Wie beurteilen Sie den Wechsel von Uwe Landwehr zu Steffen Thiede in November im Nachhinein?
GOTTSCHALK: Uwe hat sich bei uns um sehr viele Dinge gekümmert und einen ordentlichen Job gemacht. Aber es hat irgendwie nicht richtig gepasst zwischen der Mannschaft und ihm. Als er ging, hatten wir ja gerade gute Ergebnisse erzielt. Aber es war trotzdem klar, das es so nicht weitergeht und es einen neuen Impuls geben muss. Steffen hat sich dann voll reingehängt, und er hat es gut gemacht.
Welche Zukunftsperspektiven hat der höherklassige Frauenhandball in Halle?
GOTTSCHALK: Es wird schwer, in Halle mittelfristig die Dritte Liga zu halten.

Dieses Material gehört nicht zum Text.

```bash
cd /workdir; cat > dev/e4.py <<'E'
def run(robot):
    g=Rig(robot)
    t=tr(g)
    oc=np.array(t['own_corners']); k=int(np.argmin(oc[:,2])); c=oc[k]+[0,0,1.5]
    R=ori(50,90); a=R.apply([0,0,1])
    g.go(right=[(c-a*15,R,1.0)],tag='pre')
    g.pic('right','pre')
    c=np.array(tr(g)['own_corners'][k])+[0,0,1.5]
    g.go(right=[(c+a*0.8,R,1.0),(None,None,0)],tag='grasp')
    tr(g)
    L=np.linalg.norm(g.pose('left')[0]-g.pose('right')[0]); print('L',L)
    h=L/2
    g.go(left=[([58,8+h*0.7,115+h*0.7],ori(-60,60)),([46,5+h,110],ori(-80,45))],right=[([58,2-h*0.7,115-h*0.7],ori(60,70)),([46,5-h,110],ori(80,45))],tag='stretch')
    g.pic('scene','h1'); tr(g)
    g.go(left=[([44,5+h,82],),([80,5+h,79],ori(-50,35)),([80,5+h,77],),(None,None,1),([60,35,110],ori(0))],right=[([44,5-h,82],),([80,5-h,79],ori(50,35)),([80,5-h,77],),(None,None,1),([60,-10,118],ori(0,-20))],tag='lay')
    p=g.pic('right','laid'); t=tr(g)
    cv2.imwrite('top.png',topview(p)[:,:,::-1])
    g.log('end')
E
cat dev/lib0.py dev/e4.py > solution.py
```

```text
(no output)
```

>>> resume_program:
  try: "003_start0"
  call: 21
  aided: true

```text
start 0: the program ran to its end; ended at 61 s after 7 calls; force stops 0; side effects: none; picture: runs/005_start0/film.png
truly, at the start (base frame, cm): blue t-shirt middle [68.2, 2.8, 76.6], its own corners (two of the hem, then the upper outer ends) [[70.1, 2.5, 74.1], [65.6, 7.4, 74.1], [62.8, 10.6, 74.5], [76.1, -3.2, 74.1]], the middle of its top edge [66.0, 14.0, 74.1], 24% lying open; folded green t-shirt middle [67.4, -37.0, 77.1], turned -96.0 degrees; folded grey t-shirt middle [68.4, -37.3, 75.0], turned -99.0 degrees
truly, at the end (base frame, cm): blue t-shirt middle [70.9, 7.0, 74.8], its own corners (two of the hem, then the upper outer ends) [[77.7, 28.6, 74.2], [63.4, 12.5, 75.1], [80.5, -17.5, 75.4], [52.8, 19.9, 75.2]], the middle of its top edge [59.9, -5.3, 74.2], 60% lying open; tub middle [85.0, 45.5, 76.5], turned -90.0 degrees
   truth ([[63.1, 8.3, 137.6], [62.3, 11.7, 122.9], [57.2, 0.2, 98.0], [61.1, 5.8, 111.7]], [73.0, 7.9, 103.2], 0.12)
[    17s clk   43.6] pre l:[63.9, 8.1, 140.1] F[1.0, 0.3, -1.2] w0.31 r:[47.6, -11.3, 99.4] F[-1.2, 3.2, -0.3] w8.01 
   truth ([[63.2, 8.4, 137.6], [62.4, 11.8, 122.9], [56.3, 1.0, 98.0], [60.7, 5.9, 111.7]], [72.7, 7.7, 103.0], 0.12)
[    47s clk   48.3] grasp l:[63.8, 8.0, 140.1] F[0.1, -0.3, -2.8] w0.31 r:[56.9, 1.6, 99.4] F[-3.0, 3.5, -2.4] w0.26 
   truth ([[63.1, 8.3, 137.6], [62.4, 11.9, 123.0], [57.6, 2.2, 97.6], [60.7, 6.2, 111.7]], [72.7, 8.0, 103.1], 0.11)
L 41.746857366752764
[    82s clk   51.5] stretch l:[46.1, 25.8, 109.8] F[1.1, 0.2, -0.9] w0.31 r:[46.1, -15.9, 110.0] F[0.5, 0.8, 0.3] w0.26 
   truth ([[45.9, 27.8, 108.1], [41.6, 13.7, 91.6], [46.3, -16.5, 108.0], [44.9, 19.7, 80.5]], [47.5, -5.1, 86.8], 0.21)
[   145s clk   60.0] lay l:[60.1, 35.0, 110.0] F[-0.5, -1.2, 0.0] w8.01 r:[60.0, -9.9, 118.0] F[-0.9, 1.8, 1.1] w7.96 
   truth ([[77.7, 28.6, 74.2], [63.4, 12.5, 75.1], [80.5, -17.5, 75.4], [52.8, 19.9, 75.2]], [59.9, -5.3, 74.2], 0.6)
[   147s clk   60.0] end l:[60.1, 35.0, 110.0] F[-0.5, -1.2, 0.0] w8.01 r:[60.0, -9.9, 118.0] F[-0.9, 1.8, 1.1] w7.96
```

Spielerinnen zu finden, die es sich zutrauen und bereit sind, den Aufwand zu betreiben, wird immer schwieriger. Man sieht das ja auch an Mannschaften wie Minden oder Hahlen, wo es traditionell viel Nachwuchs gibt, die sich aber trotzdem auch sehr schwertun. Man darf nicht vergessen, dass es bei uns kein Geld zu verdienen gibt.
Die wichtigste Frage zum Schluss: Wer wird bei der Union künftig den Schlachtruf »Ippti wippti tralla pippti« anstimmen?
GOTTSCHALK: Das ist noch nicht klar, vielleicht können wir es ja am Freitag bei der Hochzeit von Sina Speckmann besprechen. Ich würde mich jedenfalls freuen, wenn diese Tradition, die wir von den Künsebecker Damen der 80er-Jahre übernommen haben, bestehen bleibt.